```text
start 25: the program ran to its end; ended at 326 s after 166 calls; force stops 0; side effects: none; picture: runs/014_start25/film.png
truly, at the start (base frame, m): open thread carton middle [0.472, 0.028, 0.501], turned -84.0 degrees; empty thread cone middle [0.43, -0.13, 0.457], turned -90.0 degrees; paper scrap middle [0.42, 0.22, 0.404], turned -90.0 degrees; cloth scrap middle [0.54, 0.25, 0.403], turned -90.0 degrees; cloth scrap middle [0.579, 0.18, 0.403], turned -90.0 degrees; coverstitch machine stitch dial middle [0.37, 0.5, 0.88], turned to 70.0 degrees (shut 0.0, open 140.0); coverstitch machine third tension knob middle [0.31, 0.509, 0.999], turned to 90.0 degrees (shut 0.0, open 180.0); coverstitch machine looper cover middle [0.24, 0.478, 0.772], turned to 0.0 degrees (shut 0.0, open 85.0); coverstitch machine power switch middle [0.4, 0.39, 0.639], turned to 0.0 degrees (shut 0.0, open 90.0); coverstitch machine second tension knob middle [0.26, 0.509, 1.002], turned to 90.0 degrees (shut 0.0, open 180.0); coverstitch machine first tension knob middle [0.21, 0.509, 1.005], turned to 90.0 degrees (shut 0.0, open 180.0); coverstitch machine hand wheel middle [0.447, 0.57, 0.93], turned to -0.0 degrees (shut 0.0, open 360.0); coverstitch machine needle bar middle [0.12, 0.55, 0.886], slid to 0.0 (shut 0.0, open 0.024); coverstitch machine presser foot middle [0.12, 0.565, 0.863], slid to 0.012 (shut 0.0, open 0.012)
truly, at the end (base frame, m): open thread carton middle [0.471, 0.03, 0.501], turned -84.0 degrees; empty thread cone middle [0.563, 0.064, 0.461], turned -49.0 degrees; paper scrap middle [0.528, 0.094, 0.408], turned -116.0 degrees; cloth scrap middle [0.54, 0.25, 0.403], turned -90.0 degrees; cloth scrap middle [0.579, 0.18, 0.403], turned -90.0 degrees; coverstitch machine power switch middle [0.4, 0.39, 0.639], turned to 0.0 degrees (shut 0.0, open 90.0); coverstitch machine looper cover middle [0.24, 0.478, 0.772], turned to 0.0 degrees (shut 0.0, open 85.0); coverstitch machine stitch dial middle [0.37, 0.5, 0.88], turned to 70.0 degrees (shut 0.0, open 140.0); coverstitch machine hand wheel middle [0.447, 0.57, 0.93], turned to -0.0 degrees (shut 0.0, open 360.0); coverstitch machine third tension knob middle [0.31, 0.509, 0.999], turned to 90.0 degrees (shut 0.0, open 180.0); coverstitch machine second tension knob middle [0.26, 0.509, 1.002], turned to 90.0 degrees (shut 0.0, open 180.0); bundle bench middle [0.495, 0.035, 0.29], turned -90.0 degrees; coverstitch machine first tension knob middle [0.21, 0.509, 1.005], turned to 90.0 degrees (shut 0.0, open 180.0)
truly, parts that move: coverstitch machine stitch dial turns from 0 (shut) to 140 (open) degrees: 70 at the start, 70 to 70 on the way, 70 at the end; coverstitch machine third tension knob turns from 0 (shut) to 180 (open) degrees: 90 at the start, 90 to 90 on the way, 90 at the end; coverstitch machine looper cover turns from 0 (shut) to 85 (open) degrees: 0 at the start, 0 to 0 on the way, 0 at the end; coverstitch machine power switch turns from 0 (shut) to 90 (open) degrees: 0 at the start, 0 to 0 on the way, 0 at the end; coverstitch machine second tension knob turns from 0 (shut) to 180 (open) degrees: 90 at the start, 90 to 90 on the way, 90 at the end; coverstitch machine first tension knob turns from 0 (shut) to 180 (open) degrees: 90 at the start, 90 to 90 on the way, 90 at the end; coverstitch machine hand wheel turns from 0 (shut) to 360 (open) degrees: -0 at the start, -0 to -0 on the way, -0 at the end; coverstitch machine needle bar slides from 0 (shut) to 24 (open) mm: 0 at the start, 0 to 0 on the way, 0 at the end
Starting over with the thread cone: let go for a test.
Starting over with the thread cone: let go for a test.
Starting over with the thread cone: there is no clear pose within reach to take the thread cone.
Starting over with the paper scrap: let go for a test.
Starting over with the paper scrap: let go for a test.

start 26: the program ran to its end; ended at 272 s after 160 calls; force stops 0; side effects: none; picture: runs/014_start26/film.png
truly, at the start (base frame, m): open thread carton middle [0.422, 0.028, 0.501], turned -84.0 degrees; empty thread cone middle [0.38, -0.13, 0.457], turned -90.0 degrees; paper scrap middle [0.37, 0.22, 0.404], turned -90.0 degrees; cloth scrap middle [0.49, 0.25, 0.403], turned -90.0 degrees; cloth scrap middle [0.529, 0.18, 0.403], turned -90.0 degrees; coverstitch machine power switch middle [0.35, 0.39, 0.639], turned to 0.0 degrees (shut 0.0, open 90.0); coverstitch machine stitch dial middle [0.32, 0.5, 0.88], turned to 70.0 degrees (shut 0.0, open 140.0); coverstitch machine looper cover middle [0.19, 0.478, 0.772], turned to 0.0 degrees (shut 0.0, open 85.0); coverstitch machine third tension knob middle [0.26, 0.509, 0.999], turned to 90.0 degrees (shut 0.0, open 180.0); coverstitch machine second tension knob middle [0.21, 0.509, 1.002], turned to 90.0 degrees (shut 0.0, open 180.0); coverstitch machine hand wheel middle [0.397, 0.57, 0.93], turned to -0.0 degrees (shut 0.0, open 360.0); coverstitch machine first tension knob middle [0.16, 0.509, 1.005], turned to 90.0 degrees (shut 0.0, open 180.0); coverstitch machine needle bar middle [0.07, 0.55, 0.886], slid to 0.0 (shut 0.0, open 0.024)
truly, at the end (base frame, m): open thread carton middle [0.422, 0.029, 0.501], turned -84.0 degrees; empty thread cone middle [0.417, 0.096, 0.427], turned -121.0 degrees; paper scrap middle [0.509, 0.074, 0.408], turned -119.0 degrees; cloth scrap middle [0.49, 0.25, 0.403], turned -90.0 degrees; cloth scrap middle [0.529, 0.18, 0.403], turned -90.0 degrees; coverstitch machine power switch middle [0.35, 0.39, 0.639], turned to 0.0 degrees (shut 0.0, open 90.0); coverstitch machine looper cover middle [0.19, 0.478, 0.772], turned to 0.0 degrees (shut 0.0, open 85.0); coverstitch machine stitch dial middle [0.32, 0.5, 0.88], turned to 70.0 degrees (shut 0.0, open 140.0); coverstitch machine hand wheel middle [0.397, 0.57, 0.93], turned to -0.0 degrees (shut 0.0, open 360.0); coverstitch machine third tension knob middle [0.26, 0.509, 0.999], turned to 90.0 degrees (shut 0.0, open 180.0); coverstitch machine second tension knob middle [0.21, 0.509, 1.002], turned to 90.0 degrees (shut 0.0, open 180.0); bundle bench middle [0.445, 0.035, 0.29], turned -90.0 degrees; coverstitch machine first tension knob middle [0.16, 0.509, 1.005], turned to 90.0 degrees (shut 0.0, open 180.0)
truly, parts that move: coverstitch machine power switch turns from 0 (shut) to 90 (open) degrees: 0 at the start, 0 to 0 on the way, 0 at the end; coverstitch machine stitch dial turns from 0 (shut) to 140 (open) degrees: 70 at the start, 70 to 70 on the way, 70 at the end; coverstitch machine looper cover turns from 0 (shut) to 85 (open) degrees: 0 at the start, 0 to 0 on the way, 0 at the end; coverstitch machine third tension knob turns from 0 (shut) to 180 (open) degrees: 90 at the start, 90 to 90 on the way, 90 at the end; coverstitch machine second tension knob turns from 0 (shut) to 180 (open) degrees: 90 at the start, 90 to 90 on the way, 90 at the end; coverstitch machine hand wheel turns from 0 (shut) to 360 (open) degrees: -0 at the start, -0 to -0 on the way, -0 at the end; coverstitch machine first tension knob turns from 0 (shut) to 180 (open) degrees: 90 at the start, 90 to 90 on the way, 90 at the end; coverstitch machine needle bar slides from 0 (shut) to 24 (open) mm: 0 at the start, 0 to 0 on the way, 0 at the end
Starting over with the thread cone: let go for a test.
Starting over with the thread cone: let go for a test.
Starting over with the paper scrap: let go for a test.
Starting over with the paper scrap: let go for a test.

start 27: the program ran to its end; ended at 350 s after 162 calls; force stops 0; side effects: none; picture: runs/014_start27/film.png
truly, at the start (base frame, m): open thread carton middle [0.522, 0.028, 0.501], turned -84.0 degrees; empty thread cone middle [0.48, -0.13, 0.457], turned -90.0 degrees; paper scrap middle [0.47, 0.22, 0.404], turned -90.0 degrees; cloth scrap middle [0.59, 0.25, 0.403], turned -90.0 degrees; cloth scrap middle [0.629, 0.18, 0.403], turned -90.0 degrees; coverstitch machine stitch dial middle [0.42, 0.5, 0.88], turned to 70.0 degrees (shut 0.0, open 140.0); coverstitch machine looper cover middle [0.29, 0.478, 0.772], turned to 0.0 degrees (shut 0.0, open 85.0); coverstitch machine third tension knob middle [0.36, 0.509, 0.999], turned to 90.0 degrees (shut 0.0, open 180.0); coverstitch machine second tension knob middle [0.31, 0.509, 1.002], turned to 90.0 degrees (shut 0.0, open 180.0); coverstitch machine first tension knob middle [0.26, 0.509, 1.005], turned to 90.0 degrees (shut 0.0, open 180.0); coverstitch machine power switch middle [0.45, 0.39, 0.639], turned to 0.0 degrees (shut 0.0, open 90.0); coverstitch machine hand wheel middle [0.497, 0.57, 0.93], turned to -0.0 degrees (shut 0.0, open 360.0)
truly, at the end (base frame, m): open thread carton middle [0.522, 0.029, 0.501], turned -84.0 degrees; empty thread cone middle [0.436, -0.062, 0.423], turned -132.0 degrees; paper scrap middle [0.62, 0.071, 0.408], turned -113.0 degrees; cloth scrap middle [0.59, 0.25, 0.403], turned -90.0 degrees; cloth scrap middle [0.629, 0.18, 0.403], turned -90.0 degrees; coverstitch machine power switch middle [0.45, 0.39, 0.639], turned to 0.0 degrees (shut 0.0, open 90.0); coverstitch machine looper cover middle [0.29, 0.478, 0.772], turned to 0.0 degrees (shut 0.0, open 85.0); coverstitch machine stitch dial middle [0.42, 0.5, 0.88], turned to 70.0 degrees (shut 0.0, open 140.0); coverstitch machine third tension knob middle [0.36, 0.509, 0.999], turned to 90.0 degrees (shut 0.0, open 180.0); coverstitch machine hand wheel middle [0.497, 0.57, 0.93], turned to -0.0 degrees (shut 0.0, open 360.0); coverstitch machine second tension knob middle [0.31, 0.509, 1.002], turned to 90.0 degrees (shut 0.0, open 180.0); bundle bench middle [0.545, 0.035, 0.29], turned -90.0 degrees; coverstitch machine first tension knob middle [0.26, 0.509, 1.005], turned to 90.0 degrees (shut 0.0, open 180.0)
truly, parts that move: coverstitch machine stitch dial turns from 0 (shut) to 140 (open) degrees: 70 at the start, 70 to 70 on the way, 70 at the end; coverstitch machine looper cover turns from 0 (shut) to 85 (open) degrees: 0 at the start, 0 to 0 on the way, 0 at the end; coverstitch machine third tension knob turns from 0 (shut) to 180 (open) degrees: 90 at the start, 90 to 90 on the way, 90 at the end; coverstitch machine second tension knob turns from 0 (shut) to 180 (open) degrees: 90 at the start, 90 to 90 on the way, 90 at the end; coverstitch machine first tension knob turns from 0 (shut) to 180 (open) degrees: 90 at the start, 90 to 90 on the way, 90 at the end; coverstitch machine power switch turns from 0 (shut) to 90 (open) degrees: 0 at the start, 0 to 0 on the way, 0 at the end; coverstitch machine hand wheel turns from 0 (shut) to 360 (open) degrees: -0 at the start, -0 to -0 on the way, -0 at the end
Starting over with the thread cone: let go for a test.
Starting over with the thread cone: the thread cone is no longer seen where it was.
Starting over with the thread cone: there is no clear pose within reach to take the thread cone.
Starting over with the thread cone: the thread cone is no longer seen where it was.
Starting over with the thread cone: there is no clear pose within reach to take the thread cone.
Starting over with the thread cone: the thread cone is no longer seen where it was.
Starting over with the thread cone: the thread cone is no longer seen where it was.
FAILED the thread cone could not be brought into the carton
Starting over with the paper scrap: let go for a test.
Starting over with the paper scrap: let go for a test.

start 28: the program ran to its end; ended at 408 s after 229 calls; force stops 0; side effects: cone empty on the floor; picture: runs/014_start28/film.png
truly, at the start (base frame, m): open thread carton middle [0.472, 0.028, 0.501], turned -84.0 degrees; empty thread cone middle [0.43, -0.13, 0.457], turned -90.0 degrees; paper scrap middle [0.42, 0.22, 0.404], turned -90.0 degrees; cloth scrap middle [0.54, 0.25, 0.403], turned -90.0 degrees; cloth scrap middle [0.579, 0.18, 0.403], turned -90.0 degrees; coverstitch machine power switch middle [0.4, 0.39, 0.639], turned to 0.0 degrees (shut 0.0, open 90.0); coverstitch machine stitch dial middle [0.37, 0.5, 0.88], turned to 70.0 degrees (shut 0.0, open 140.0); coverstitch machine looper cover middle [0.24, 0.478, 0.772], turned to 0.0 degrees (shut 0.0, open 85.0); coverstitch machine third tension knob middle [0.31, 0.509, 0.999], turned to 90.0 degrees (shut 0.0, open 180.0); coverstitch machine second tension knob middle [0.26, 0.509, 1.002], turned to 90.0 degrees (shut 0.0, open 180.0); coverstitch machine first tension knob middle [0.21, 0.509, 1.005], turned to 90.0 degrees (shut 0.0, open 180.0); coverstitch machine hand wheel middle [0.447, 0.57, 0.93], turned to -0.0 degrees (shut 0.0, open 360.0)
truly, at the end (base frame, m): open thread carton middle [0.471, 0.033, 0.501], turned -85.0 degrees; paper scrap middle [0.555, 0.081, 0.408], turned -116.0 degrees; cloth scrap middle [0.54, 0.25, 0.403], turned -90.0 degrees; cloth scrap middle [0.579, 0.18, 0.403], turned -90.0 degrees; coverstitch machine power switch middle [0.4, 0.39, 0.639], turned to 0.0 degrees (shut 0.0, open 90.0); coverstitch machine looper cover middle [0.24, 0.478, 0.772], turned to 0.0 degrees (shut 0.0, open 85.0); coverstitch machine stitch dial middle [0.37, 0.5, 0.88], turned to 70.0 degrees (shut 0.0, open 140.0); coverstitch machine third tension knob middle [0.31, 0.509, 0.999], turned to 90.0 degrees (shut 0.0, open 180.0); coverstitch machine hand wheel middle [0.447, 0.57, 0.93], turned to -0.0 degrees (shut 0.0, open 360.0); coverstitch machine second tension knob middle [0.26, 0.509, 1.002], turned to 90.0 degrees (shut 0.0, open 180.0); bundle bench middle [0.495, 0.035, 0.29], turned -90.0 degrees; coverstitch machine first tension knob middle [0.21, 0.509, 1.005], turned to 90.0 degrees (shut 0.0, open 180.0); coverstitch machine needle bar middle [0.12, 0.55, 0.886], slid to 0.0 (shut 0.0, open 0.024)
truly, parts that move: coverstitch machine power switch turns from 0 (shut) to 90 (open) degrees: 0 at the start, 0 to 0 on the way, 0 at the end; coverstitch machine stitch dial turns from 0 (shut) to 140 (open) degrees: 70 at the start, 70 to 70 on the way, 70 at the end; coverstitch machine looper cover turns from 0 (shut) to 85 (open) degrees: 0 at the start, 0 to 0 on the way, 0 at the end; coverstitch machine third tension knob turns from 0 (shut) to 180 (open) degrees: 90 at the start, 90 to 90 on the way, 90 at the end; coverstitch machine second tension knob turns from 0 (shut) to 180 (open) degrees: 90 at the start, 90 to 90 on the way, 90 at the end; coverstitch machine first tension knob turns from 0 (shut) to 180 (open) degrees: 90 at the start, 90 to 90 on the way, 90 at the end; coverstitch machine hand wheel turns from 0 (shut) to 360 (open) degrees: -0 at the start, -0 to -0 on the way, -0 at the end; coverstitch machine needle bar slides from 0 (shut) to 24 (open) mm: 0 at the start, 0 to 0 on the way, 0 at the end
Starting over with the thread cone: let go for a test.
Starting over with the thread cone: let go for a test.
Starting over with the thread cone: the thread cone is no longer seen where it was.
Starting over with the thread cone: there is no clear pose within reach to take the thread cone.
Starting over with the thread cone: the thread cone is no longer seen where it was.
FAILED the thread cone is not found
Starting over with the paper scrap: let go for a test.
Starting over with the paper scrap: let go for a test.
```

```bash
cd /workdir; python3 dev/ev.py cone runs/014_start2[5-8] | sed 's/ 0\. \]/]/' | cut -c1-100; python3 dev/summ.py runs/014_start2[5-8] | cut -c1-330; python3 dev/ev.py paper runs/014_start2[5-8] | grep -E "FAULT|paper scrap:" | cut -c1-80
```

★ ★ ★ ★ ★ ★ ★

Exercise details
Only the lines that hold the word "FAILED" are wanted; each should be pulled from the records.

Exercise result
FAILED the thread cone could not be brought into the carton
FAILED the thread cone is not found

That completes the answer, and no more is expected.